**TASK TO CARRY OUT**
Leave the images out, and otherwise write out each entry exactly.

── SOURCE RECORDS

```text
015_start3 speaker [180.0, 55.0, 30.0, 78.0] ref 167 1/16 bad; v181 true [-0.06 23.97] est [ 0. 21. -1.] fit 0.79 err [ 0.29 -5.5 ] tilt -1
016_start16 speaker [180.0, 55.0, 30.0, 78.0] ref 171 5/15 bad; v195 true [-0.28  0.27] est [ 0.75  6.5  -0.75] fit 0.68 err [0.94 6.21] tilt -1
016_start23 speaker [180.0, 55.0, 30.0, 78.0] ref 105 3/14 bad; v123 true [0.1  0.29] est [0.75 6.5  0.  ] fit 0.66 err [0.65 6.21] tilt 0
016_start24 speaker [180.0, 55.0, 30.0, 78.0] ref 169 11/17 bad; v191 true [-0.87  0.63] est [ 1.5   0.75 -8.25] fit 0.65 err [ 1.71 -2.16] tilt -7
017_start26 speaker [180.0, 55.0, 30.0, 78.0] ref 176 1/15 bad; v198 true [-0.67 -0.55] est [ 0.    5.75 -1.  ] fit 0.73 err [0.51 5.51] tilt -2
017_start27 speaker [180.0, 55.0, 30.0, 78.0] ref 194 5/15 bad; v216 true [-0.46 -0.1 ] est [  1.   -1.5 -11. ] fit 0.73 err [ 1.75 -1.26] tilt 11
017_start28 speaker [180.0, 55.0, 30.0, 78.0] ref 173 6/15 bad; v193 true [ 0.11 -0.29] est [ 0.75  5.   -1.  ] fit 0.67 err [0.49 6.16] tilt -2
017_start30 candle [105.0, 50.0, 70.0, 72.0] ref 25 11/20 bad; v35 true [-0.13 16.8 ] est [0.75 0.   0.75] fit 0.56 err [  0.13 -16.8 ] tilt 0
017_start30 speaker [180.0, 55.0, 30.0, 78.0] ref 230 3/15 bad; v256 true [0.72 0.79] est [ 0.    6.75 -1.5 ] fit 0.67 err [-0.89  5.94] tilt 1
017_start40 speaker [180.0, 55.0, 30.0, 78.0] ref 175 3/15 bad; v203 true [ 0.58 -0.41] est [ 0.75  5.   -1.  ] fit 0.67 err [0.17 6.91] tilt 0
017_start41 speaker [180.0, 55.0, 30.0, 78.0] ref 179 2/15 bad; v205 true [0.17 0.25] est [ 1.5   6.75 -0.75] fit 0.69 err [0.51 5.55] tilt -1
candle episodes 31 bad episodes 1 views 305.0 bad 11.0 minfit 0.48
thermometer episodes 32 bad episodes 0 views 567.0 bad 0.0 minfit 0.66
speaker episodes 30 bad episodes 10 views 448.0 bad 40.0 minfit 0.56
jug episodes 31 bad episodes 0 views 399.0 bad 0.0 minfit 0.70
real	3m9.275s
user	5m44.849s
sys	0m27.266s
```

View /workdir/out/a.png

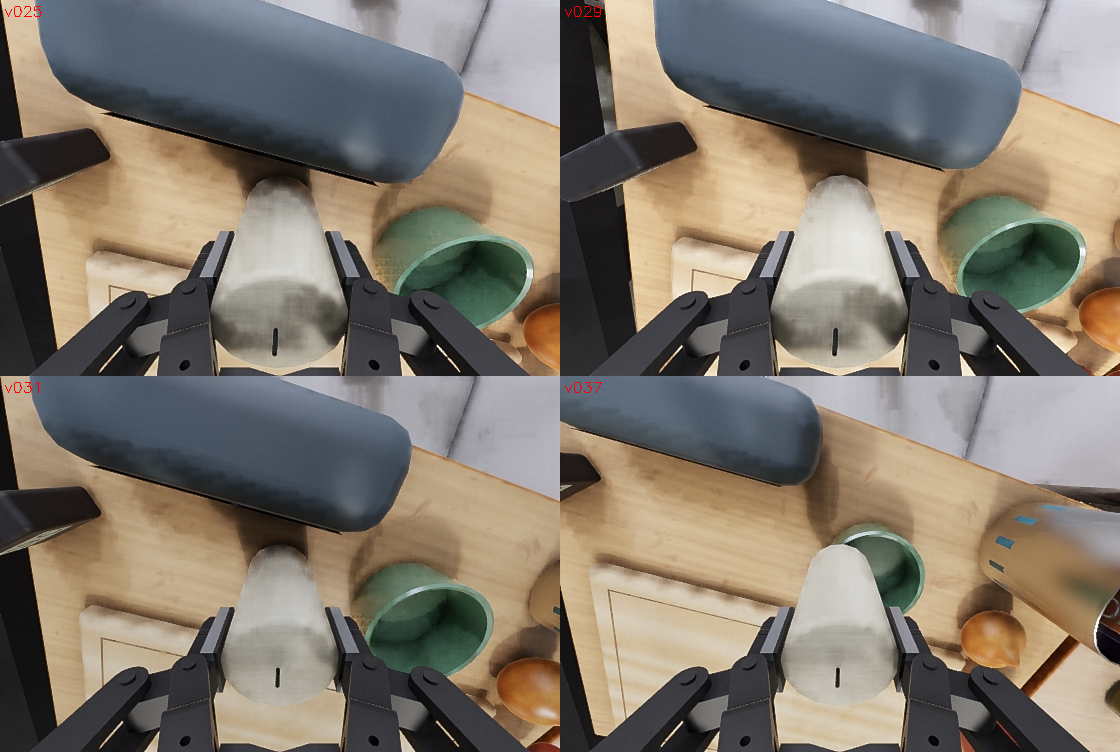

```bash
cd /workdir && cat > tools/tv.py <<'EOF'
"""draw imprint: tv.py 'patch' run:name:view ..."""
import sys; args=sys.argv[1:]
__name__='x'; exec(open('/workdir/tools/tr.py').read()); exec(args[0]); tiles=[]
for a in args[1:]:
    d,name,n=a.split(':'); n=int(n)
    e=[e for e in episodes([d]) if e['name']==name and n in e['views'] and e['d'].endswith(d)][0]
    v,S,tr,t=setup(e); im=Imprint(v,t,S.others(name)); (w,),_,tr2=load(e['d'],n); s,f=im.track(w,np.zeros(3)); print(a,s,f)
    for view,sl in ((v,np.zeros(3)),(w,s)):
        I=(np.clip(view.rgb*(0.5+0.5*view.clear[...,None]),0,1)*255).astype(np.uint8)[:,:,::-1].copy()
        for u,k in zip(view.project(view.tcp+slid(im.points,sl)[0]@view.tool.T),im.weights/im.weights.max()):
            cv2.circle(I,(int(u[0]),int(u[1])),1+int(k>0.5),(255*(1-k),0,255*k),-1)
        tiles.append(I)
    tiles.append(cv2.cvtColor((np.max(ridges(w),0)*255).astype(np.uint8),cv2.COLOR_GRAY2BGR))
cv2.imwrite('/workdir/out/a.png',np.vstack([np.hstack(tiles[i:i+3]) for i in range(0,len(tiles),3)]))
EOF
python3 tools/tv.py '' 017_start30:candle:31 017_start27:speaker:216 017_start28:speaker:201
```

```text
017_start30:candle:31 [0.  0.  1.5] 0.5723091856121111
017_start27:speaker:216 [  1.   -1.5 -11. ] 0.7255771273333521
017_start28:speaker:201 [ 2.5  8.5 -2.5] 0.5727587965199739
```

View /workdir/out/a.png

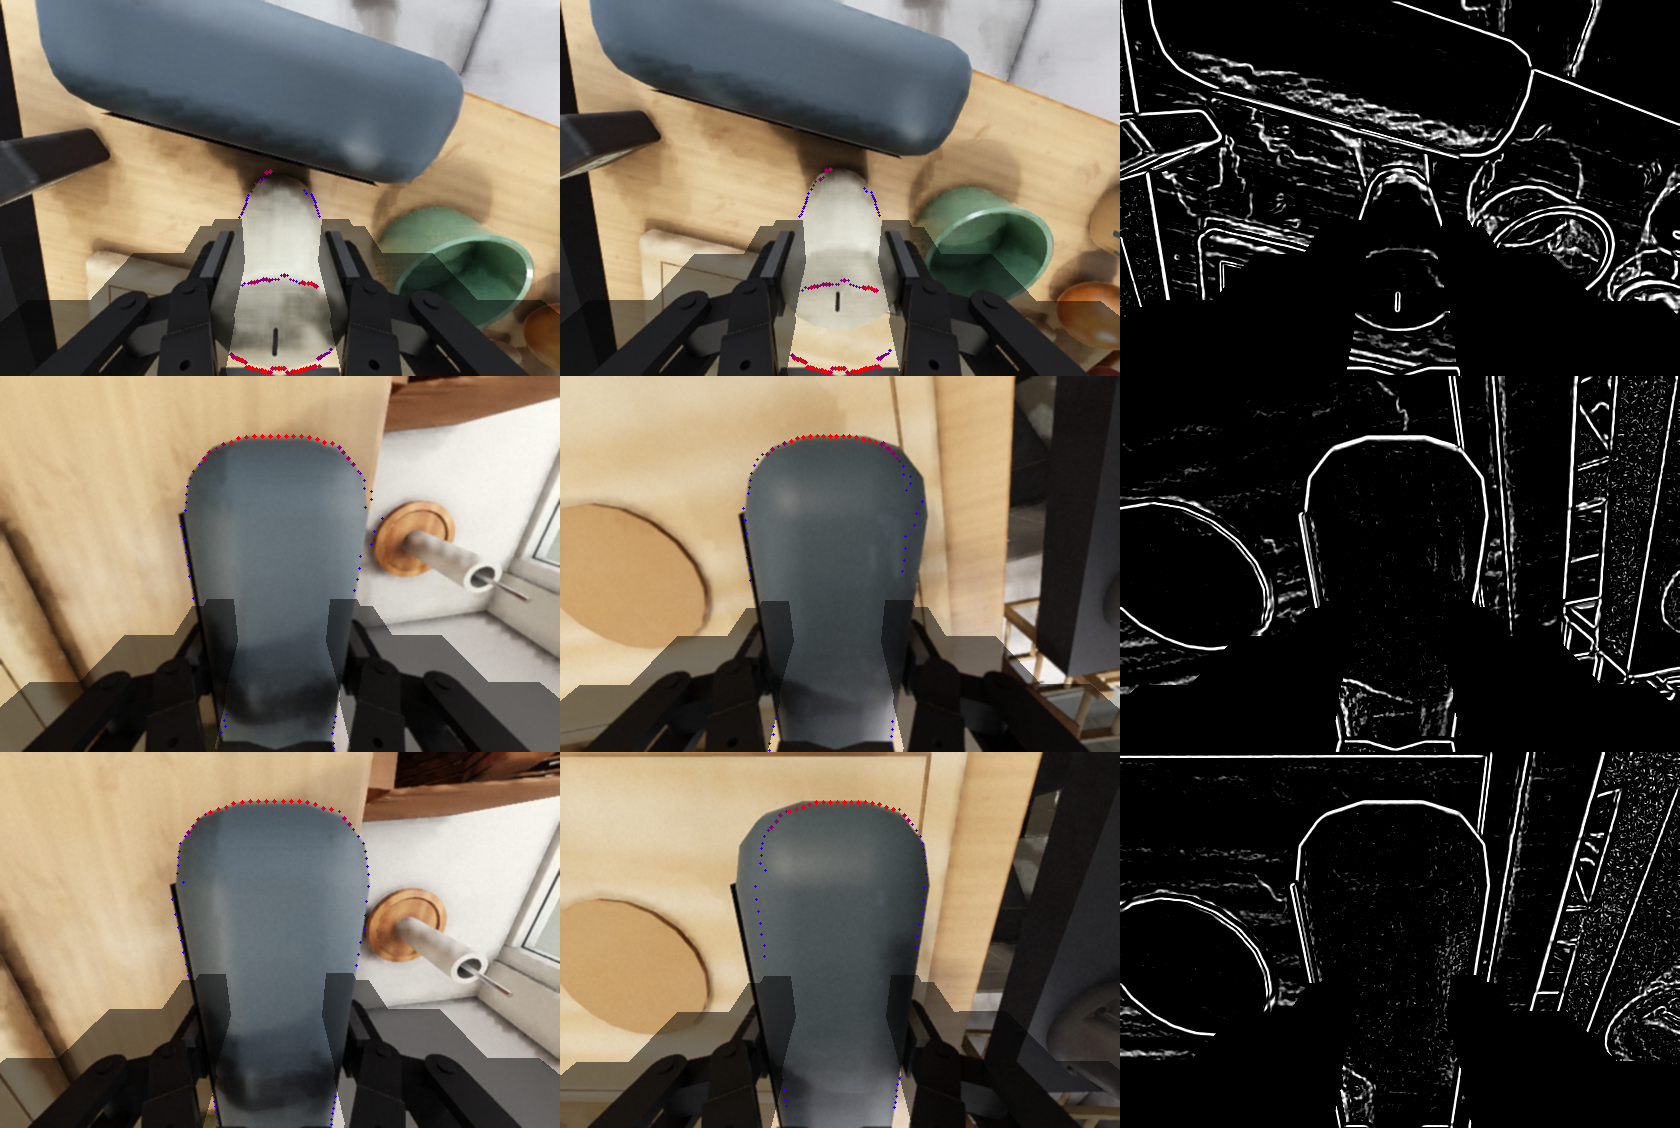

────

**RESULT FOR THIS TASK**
```text
015_start3 speaker [180.0, 55.0, 30.0, 78.0] ref 167 1/16 bad; v181 true [-0.06 23.97] est [ 0. 21. -1.] fit 0.79 err [ 0.29 -5.5 ] tilt -1
016_start16 speaker [180.0, 55.0, 30.0, 78.0] ref 171 5/15 bad; v195 true [-0.28  0.27] est [ 0.75  6.5  -0.75] fit 0.68 err [0.94 6.21] tilt -1
016_start23 speaker [180.0, 55.0, 30.0, 78.0] ref 105 3/14 bad; v123 true [0.1  0.29] est [0.75 6.5  0.  ] fit 0.66 err [0.65 6.21] tilt 0
016_start24 speaker [180.0, 55.0, 30.0, 78.0] ref 169 11/17 bad; v191 true [-0.87  0.63] est [ 1.5   0.75 -8.25] fit 0.65 err [ 1.71 -2.16] tilt -7
017_start26 speaker [180.0, 55.0, 30.0, 78.0] ref 176 1/15 bad; v198 true [-0.67 -0.55] est [ 0.    5.75 -1.  ] fit 0.73 err [0.51 5.51] tilt -2
017_start27 speaker [180.0, 55.0, 30.0, 78.0] ref 194 5/15 bad; v216 true [-0.46 -0.1 ] est [  1.   -1.5 -11. ] fit 0.73 err [ 1.75 -1.26] tilt 11
017_start28 speaker [180.0, 55.0, 30.0, 78.0] ref 173 6/15 bad; v193 true [ 0.11 -0.29] est [ 0.75  5.   -1.  ] fit 0.67 err [0.49 6.16] tilt -2
017_start30 candle [105.0, 50.0, 70.0, 72.0] ref 25 11/20 bad; v35 true [-0.13 16.8 ] est [0.75 0.   0.75] fit 0.56 err [  0.13 -16.8 ] tilt 0
017_start30 speaker [180.0, 55.0, 30.0, 78.0] ref 230 3/15 bad; v256 true [0.72 0.79] est [ 0.    6.75 -1.5 ] fit 0.67 err [-0.89  5.94] tilt 1
017_start40 speaker [180.0, 55.0, 30.0, 78.0] ref 175 3/15 bad; v203 true [ 0.58 -0.41] est [ 0.75  5.   -1.  ] fit 0.67 err [0.17 6.91] tilt 0
017_start41 speaker [180.0, 55.0, 30.0, 78.0] ref 179 2/15 bad; v205 true [0.17 0.25] est [ 1.5   6.75 -0.75] fit 0.69 err [0.51 5.55] tilt -1
candle episodes 31 bad episodes 1 views 305.0 bad 11.0 minfit 0.48
thermometer episodes 32 bad episodes 0 views 567.0 bad 0.0 minfit 0.66
speaker episodes 30 bad episodes 10 views 448.0 bad 40.0 minfit 0.56
jug episodes 31 bad episodes 0 views 399.0 bad 0.0 minfit 0.70
real	3m9.275s
user	5m44.849s
sys	0m27.266s
```

View /workdir/out/a.png


```bash
cd /workdir && cat > tools/tv.py <<'EOF'
"""draw imprint: tv.py 'patch' run:name:view ..."""
import sys; args=sys.argv[1:]
__name__='x'; exec(open('/workdir/tools/tr.py').read()); exec(args[0]); tiles=[]
for a in args[1:]:
    d,name,n=a.split(':'); n=int(n)
    e=[e for e in episodes([d]) if e['name']==name and n in e['views'] and e['d'].endswith(d)][0]
    v,S,tr,t=setup(e); im=Imprint(v,t,S.others(name)); (w,),_,tr2=load(e['d'],n); s,f=im.track(w,np.zeros(3)); print(a,s,f)
    for view,sl in ((v,np.zeros(3)),(w,s)):
        I=(np.clip(view.rgb*(0.5+0.5*view.clear[...,None]),0,1)*255).astype(np.uint8)[:,:,::-1].copy()
        for u,k in zip(view.project(view.tcp+slid(im.points,sl)[0]@view.tool.T),im.weights/im.weights.max()):
            cv2.circle(I,(int(u[0]),int(u[1])),1+int(k>0.5),(255*(1-k),0,255*k),-1)
        tiles.append(I)
    tiles.append(cv2.cvtColor((np.max(ridges(w),0)*255).astype(np.uint8),cv2.COLOR_GRAY2BGR))
cv2.imwrite('/workdir/out/a.png',np.vstack([np.hstack(tiles[i:i+3]) for i in range(0,len(tiles),3)]))
EOF
python3 tools/tv.py '' 017_start30:candle:31 017_start27:speaker:216 017_start28:speaker:201
```

```text
017_start30:candle:31 [0.  0.  1.5] 0.5723091856121111
017_start27:speaker:216 [  1.   -1.5 -11. ] 0.7255771273333521
017_start28:speaker:201 [ 2.5  8.5 -2.5] 0.5727587965199739
```

View /workdir/out/a.png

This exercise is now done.